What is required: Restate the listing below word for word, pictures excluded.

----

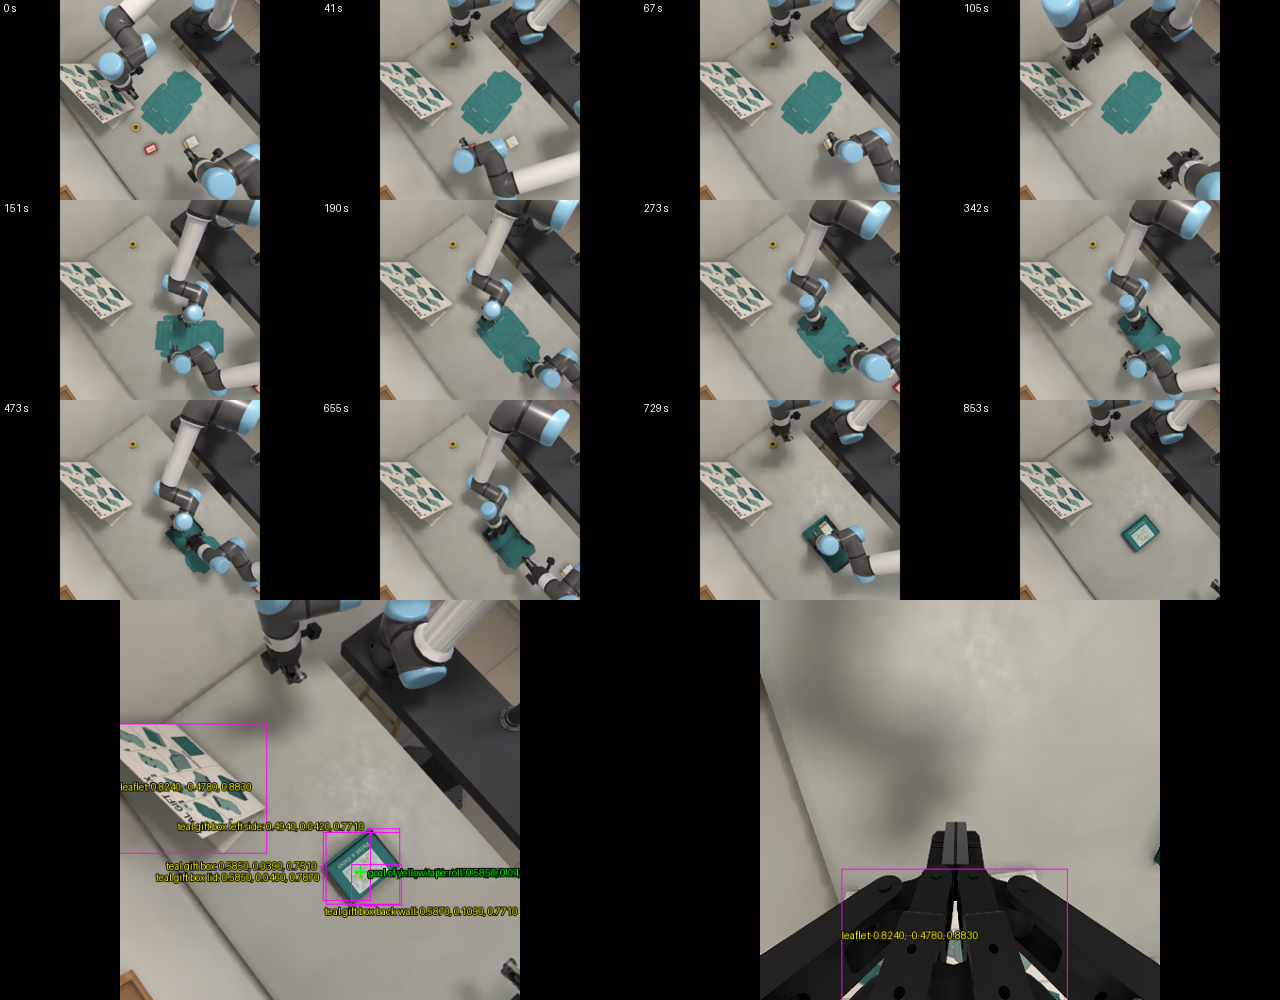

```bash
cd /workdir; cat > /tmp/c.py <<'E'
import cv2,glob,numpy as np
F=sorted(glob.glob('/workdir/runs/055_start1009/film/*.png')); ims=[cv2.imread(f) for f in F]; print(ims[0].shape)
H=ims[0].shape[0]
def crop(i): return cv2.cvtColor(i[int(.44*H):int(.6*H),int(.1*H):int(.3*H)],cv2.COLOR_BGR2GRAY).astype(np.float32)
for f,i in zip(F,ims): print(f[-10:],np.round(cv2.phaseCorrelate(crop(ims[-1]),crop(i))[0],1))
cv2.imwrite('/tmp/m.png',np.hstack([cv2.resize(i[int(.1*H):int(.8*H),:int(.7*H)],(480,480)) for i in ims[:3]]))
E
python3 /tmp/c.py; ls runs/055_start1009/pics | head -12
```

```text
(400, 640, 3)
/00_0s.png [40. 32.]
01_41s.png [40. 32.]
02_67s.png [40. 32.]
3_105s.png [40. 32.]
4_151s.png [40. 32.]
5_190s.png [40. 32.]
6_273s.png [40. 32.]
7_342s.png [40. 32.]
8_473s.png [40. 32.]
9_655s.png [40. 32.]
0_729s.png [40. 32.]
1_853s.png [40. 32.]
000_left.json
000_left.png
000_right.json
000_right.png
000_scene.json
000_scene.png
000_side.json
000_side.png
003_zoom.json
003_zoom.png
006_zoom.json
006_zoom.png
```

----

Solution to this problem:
```bash
cd /workdir; cat > /tmp/c.py <<'E'
import cv2,glob,numpy as np
F=sorted(glob.glob('/workdir/runs/055_start1009/film/*.png')); ims=[cv2.imread(f) for f in F]; print(ims[0].shape)
H=ims[0].shape[0]
def crop(i): return cv2.cvtColor(i[int(.44*H):int(.6*H),int(.1*H):int(.3*H)],cv2.COLOR_BGR2GRAY).astype(np.float32)
for f,i in zip(F,ims): print(f[-10:],np.round(cv2.phaseCorrelate(crop(ims[-1]),crop(i))[0],1))
cv2.imwrite('/tmp/m.png',np.hstack([cv2.resize(i[int(.1*H):int(.8*H),:int(.7*H)],(480,480)) for i in ims[:3]]))
E
python3 /tmp/c.py; ls runs/055_start1009/pics | head -12
```

```text
(400, 640, 3)
/00_0s.png [40. 32.]
01_41s.png [40. 32.]
02_67s.png [40. 32.]
3_105s.png [40. 32.]
4_151s.png [40. 32.]
5_190s.png [40. 32.]
6_273s.png [40. 32.]
7_342s.png [40. 32.]
8_473s.png [40. 32.]
9_655s.png [40. 32.]
0_729s.png [40. 32.]
1_853s.png [40. 32.]
000_left.json
000_left.png
000_right.json
000_right.png
000_scene.json
000_scene.png
000_side.json
000_side.png
003_zoom.json
003_zoom.png
006_zoom.json
006_zoom.png
```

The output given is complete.